Introduction:
The FFT (Fast Fourier Transform) algorithm is a widely used algorithm in various fields, including signal processing, image processing, and communication systems. It is primarily used to perform complex operations, specifically the calculation of the discrete Fourier transform (DFT) and its inverse (IDFT).

Explanation:
The FFT algorithm is designed to efficiently compute the DFT of a sequence or signal, which is a mathematical transformation that converts a time-domain signal into its frequency-domain representation. The DFT is defined as a sum of complex exponential functions, and the FFT algorithm allows us to calculate this sum efficiently by exploiting the symmetry and periodicity properties of the complex exponential functions.
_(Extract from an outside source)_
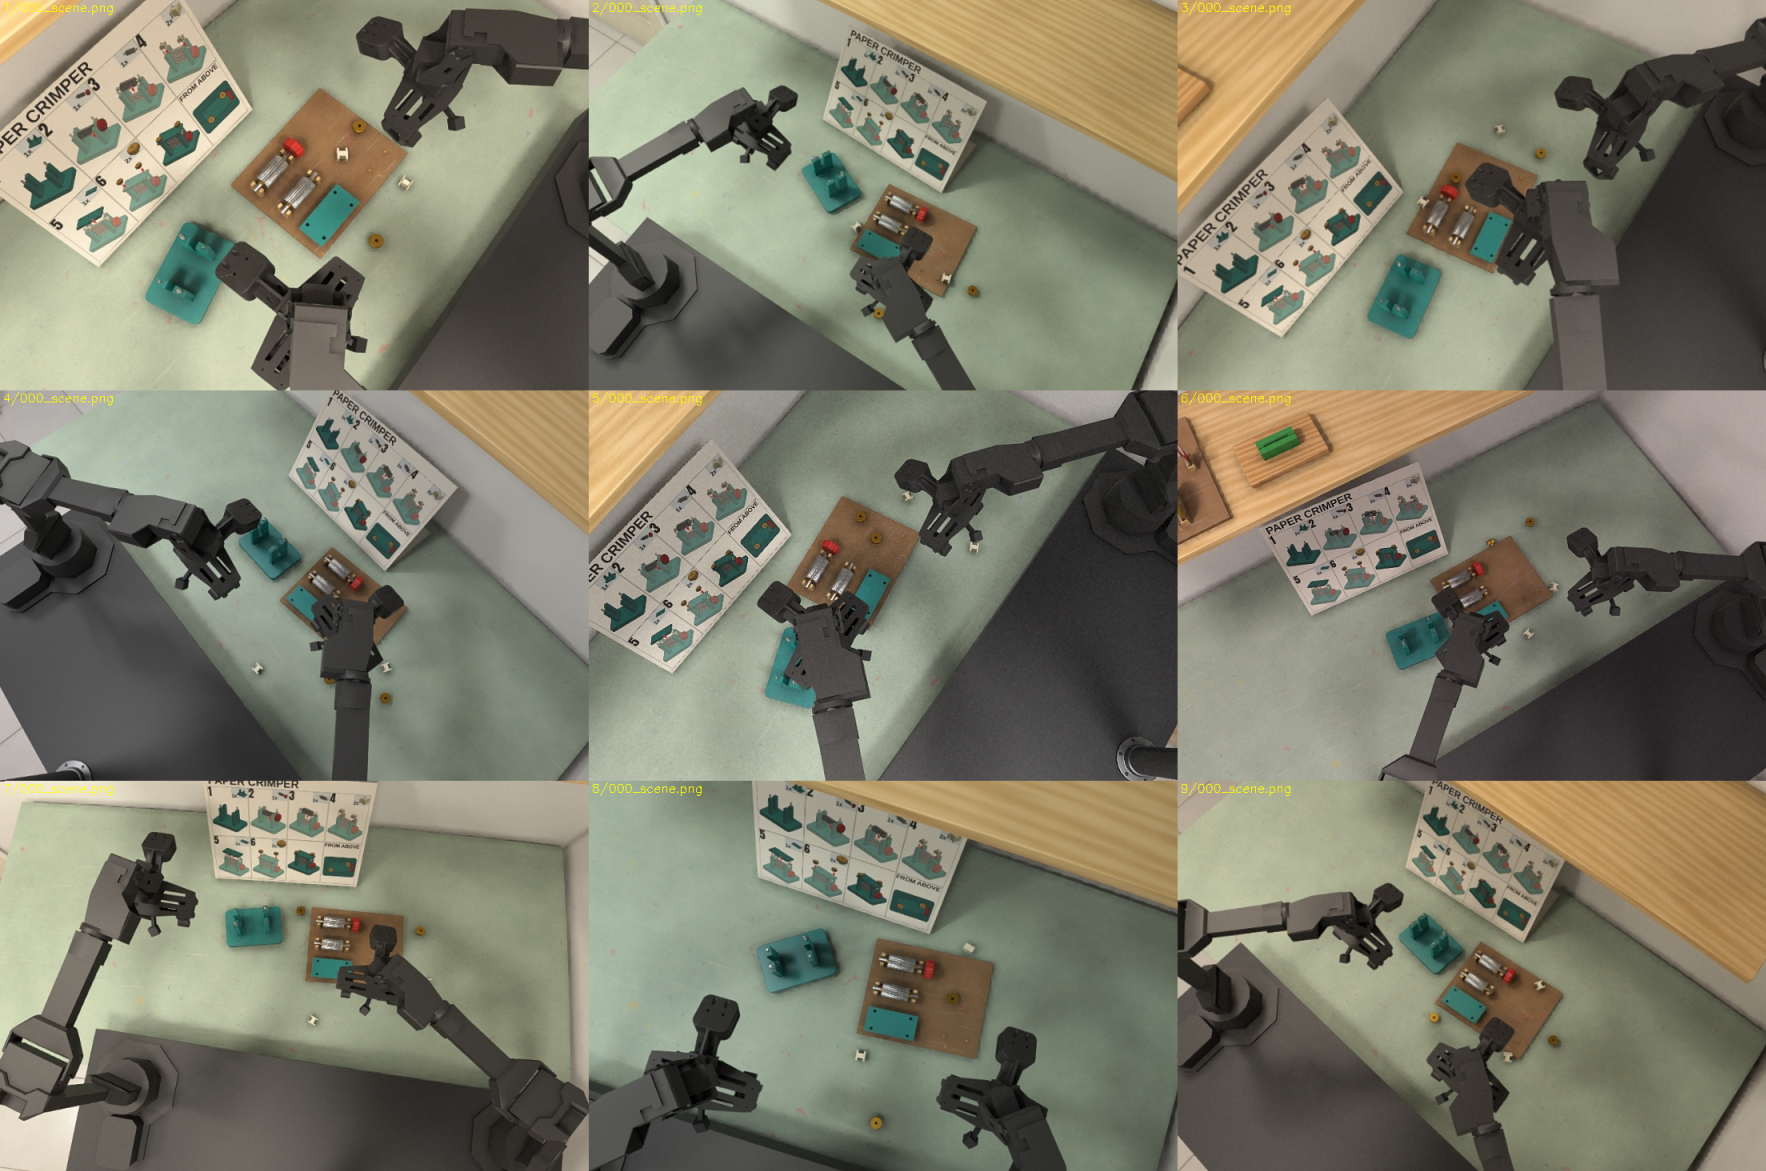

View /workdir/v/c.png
Key Features of the FFT algorithm:
1. Efficiency: The FFT algorithm is significantly faster than the direct computation of the DFT. It reduces the computational complexity from O(N^2) to O(N log N), where N is the number of samples in the input sequence.
2. Decomposition: The FFT algorithm decomposes the DFT calculation into smaller sub-problems, allowing for efficient computation through a divide-and-conquer approach.
3. Radix-2 Cooley-Tukey Algorithm: The most commonly used variant of the FFT algorithm is the Radix-2 Cooley-Tukey algorithm, which recursively divides the input sequence into smaller sub-sequences and combines their DFTs to obtain the final result.
4. Complexity: The FFT algorithm operates on complex numbers, which consist of a real and imaginary part. It can handle complex signals and provide information about both the magnitude and phase of the frequency components.
5. Inverse Transform: The FFT algorithm can also perform the inverse Fourier transform, which converts a frequency-domain representation back to the time-domain. This is useful for reconstructing a signal from its frequency components.

Conclusion:
In conclusion, the statement that the FFT algorithm is designed to perform complex operations is true. It efficiently computes the complex DFT and IDFT of a sequence or signal, providing valuable information about its frequency components. The FFT algorithm's efficiency, decomposition, and complexity make it an essential tool in various applications, enabling tasks such as spectral analysis, filtering, modulation, and compression.